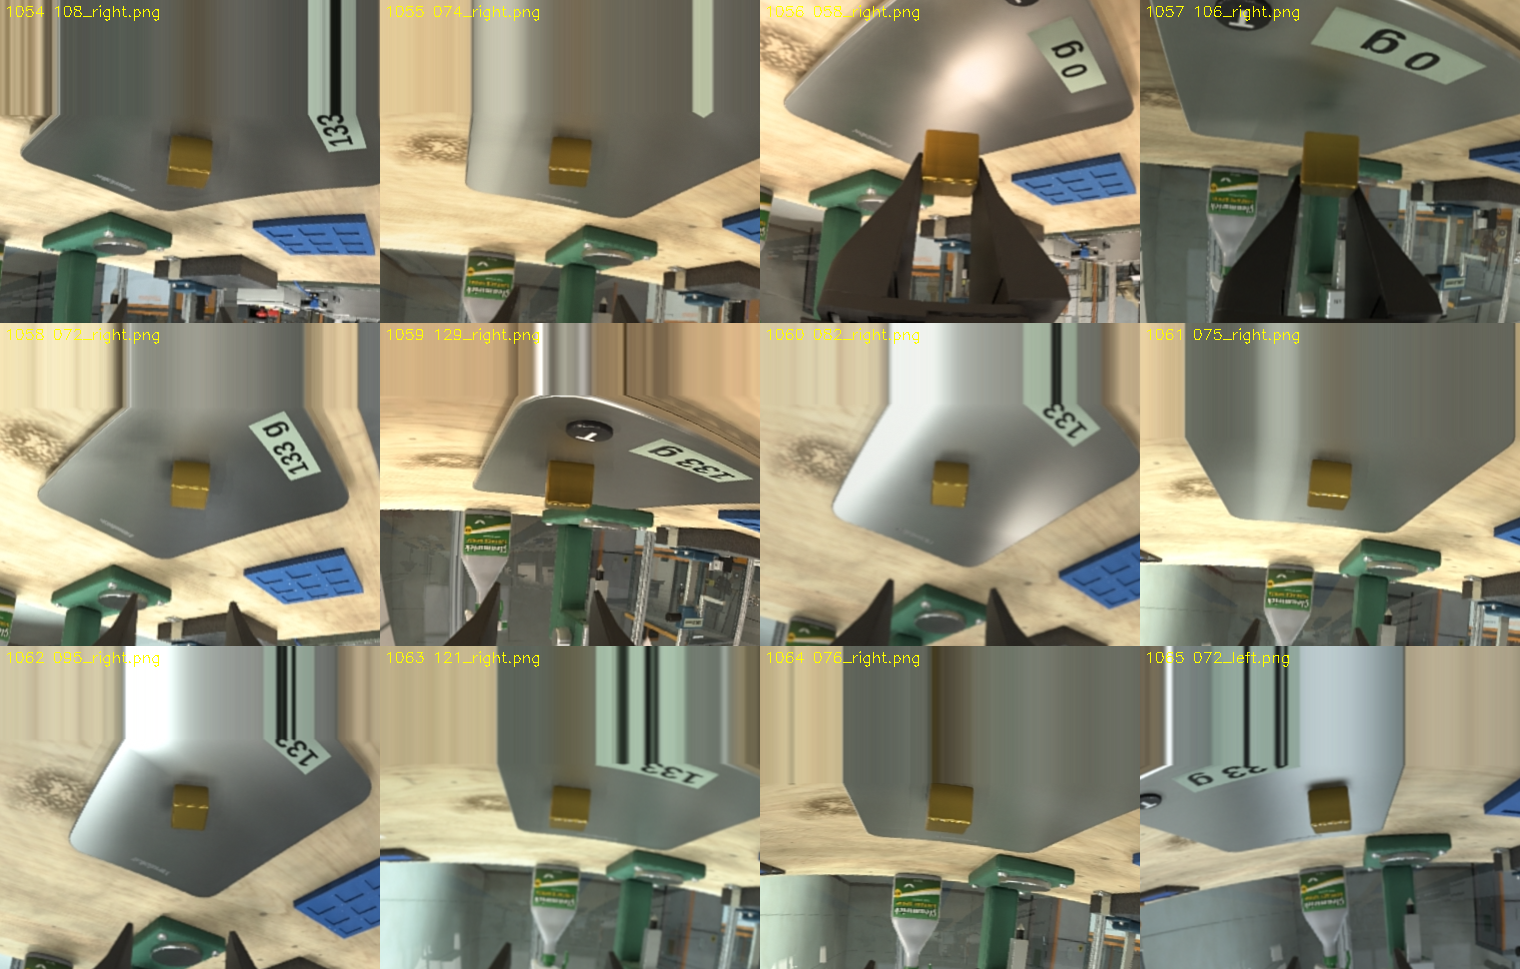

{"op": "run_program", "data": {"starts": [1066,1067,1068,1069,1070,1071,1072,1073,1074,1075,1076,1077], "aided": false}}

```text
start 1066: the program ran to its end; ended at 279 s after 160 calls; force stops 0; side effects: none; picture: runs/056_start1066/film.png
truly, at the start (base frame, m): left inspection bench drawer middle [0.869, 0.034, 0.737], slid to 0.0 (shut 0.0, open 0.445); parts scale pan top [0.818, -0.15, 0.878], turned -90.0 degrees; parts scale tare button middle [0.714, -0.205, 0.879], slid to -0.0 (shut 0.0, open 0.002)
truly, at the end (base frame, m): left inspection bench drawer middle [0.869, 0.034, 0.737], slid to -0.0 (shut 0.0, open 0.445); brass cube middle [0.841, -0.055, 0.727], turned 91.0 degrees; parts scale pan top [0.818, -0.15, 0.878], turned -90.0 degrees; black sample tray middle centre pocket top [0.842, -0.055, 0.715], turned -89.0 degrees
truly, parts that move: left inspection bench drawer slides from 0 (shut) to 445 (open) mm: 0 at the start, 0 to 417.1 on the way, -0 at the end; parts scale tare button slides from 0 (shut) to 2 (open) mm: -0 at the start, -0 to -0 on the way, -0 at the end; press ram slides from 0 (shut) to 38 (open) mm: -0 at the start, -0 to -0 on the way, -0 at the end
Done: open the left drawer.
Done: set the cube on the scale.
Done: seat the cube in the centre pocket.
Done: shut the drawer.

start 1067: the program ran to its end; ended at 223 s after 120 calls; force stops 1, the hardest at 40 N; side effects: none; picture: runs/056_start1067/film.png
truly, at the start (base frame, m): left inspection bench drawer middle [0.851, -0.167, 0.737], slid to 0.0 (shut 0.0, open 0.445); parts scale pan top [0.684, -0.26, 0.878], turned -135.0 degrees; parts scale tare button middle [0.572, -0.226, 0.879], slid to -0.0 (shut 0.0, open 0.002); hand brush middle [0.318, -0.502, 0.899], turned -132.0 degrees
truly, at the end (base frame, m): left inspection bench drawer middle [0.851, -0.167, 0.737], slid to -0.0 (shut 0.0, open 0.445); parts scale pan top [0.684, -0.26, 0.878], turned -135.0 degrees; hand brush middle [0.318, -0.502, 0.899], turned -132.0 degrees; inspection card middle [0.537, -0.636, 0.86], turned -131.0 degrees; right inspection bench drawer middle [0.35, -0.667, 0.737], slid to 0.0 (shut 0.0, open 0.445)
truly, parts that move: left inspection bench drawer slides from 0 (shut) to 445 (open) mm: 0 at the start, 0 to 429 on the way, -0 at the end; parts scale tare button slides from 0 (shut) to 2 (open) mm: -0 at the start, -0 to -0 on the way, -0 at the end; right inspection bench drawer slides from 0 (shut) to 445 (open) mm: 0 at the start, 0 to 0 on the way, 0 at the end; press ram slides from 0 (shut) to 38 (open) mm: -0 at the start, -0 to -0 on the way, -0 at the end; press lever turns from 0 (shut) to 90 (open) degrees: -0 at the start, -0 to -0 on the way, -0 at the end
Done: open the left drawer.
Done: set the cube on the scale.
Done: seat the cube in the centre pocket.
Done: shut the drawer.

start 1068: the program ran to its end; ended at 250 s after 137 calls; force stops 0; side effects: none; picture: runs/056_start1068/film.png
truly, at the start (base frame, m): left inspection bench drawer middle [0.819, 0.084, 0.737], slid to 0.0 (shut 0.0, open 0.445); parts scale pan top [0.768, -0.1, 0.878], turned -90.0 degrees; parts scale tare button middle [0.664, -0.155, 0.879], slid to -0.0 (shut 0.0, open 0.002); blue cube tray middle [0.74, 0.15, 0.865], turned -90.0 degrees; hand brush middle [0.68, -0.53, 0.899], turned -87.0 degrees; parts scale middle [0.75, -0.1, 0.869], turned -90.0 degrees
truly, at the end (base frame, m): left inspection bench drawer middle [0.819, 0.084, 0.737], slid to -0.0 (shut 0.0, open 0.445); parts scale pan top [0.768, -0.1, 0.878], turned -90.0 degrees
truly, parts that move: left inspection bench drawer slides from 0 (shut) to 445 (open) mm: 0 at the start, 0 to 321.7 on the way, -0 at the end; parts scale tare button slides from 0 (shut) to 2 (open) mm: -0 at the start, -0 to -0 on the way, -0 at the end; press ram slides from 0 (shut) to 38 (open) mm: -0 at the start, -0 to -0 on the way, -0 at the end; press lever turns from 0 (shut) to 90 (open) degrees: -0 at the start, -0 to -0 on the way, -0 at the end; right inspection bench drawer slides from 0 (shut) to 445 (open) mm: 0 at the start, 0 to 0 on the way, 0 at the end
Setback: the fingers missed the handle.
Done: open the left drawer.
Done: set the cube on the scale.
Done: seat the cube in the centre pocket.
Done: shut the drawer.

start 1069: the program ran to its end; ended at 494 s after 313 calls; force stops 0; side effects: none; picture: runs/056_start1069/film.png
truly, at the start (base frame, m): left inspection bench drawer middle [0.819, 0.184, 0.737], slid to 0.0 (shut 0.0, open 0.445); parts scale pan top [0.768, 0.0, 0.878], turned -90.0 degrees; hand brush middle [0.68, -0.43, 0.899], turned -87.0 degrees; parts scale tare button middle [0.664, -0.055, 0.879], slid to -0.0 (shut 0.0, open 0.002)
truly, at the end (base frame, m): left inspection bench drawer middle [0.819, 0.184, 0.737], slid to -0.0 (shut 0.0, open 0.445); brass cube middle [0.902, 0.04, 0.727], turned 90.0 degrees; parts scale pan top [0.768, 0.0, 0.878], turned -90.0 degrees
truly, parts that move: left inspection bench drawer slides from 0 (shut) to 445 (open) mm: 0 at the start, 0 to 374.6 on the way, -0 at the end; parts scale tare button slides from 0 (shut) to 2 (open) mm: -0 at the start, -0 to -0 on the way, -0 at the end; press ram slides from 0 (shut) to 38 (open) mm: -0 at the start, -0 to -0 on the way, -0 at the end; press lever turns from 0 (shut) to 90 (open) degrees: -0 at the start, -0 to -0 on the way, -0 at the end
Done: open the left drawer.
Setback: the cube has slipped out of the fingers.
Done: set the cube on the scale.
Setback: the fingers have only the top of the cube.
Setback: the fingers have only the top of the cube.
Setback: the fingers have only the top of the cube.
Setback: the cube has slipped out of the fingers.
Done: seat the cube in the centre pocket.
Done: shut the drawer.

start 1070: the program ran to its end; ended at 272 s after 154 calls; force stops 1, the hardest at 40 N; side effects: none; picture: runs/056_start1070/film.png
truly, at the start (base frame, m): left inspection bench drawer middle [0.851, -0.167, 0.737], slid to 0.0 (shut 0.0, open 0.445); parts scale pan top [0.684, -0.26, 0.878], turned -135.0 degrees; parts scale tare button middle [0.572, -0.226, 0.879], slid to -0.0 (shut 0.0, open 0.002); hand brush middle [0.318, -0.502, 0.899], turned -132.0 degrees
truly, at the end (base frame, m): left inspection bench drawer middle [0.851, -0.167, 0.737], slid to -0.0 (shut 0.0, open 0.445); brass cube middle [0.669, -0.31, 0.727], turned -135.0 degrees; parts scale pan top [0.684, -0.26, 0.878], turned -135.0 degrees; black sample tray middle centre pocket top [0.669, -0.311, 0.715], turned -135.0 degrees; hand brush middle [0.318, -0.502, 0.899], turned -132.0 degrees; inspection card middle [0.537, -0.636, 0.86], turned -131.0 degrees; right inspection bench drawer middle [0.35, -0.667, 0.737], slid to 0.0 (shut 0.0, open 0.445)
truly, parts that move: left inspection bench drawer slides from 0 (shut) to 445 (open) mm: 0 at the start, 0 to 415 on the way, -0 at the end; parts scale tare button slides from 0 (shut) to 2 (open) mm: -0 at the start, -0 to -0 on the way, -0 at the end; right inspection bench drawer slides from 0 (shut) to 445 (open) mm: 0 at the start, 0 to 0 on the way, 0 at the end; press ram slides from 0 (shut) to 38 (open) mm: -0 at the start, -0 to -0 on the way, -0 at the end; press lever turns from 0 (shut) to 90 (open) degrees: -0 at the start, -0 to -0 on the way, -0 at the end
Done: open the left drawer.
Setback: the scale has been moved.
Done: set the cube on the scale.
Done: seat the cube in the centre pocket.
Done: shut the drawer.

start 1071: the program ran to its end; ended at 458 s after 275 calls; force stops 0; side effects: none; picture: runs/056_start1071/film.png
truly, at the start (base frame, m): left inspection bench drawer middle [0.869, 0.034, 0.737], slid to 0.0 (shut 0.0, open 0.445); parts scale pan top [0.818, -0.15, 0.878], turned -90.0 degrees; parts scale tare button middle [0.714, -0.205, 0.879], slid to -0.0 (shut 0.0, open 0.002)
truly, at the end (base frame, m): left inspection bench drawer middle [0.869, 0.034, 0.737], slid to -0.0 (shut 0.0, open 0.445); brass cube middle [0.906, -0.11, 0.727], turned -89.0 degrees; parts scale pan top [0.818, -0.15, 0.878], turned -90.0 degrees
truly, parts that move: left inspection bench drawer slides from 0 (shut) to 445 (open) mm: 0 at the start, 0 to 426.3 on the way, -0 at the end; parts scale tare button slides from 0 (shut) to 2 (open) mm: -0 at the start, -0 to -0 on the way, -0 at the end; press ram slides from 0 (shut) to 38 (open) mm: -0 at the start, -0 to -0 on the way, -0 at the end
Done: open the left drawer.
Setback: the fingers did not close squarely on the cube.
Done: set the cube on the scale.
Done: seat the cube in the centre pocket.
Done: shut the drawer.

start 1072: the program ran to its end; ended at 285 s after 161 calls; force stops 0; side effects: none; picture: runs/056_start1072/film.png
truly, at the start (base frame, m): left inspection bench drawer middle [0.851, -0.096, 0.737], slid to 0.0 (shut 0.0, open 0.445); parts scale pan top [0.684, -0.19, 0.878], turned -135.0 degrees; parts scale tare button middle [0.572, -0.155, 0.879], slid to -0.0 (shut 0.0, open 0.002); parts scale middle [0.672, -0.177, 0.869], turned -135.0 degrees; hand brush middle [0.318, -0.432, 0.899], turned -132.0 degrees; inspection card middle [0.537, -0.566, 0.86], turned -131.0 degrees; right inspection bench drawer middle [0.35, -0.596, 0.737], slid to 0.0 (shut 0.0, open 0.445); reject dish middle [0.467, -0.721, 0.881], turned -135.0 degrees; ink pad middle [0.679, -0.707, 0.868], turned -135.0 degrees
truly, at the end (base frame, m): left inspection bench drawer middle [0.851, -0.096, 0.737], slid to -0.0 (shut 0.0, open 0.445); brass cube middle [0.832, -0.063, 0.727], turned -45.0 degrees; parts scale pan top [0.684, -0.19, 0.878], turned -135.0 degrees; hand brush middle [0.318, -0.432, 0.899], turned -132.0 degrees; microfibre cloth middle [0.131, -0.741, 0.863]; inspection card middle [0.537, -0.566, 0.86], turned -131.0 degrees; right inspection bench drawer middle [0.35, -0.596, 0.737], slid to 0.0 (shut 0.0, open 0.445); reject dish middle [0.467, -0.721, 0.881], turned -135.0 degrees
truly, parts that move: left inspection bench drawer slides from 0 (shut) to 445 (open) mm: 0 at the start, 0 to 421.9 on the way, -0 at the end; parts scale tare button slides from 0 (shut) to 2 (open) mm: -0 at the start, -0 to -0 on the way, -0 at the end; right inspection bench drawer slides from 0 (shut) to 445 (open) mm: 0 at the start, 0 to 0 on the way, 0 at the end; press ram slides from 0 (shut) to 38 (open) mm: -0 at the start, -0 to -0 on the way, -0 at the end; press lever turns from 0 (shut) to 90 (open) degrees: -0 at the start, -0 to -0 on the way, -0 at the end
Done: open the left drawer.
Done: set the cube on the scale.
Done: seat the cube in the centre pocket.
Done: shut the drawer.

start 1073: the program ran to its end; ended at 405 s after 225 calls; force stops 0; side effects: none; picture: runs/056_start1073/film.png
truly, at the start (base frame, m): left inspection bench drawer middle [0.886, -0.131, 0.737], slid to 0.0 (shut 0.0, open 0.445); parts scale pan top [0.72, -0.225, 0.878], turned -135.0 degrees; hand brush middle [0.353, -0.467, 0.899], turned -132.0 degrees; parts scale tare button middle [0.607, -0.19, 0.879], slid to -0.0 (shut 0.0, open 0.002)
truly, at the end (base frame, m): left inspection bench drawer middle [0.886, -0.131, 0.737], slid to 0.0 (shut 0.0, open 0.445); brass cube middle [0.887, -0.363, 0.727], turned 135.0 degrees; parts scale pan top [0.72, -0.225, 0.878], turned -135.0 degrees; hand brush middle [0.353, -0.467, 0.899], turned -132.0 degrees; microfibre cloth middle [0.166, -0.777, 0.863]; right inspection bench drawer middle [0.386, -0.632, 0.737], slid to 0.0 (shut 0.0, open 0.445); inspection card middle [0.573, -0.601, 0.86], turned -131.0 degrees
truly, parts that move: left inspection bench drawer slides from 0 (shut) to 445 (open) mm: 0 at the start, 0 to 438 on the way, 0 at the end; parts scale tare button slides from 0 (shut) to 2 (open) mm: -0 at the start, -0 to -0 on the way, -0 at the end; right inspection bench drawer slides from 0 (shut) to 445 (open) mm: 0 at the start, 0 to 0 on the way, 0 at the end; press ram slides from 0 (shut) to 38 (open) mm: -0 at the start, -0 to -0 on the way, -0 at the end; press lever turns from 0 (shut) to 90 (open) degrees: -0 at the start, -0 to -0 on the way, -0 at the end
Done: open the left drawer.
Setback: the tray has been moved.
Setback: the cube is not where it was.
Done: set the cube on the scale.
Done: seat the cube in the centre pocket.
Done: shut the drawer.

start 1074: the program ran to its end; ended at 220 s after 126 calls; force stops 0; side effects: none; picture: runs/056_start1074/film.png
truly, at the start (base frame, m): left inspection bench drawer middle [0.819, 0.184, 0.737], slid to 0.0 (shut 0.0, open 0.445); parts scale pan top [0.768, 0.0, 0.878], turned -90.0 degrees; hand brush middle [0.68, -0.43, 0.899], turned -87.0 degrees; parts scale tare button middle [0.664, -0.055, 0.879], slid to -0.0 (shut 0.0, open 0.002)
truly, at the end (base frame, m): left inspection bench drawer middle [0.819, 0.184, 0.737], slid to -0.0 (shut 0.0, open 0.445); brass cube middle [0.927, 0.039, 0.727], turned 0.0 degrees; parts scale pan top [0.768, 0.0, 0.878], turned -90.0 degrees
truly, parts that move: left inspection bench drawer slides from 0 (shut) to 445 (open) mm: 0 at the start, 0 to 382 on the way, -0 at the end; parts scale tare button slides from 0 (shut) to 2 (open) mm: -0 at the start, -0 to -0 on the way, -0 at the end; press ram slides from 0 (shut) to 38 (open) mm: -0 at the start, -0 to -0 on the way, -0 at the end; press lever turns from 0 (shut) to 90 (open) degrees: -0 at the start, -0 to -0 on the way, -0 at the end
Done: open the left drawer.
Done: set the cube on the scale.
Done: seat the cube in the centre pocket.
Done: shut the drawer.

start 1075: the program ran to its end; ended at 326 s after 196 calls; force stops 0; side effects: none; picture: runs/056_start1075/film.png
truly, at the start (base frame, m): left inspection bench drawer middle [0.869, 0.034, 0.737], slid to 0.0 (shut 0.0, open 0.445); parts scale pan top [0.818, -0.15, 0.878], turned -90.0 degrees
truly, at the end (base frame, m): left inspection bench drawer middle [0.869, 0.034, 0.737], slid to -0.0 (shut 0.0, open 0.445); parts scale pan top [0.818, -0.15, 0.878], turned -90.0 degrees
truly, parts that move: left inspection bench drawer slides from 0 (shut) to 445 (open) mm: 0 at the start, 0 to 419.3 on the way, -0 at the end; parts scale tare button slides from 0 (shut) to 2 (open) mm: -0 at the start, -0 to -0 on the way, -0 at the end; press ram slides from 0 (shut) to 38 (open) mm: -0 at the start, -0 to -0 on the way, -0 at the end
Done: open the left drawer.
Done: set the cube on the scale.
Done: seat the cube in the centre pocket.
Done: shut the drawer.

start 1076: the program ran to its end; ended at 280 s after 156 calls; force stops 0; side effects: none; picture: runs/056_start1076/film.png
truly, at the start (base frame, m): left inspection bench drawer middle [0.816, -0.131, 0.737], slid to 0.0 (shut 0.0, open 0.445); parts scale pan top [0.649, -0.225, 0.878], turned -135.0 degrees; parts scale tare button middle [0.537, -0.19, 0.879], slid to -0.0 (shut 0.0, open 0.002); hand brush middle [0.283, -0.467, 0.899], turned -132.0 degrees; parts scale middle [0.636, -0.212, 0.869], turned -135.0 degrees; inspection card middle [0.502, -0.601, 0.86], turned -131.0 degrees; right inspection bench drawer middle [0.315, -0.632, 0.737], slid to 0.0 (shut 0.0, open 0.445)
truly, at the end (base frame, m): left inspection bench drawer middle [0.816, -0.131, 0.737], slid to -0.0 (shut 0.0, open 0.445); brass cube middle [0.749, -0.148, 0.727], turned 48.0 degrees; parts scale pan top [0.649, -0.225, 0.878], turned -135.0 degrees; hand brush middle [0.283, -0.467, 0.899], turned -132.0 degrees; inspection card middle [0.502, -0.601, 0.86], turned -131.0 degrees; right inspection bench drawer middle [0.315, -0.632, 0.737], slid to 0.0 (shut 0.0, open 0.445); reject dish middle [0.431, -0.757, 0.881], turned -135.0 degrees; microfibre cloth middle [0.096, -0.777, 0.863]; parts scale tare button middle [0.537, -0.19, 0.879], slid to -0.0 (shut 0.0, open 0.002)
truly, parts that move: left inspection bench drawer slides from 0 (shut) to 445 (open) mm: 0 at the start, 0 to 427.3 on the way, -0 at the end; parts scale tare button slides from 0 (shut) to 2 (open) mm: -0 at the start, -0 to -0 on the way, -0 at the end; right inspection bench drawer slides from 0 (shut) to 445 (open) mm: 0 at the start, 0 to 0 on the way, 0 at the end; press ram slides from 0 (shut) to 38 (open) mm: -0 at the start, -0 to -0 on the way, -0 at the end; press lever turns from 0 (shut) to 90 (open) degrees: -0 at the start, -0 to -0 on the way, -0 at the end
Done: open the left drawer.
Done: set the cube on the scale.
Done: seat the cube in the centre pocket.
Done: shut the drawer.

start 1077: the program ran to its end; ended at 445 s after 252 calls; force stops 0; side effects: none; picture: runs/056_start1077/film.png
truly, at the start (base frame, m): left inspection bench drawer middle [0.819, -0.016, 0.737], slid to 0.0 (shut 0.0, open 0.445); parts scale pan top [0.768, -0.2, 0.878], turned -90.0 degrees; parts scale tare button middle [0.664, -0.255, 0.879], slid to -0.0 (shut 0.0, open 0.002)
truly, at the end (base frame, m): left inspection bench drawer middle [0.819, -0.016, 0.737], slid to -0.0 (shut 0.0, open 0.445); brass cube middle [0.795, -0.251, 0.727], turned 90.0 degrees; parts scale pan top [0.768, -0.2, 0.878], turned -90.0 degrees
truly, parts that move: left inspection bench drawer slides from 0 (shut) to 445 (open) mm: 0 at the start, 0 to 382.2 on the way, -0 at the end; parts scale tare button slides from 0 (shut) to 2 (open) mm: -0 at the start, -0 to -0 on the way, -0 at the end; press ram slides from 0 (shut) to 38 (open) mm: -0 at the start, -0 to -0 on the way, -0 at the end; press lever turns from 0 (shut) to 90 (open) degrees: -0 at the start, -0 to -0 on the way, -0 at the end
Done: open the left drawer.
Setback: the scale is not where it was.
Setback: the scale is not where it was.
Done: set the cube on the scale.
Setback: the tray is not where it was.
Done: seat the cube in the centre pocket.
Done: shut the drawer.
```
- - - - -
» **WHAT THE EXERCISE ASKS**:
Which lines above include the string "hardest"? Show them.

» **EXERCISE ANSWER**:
start 1067: the program ran to its end; ended at 223 s after 120 calls; force stops 1, the hardest at 40 N; side effects: none; picture: runs/056_start1067/film.png
start 1070: the program ran to its end; ended at 272 s after 154 calls; force stops 1, the hardest at 40 N; side effects: none; picture: runs/056_start1070/film.png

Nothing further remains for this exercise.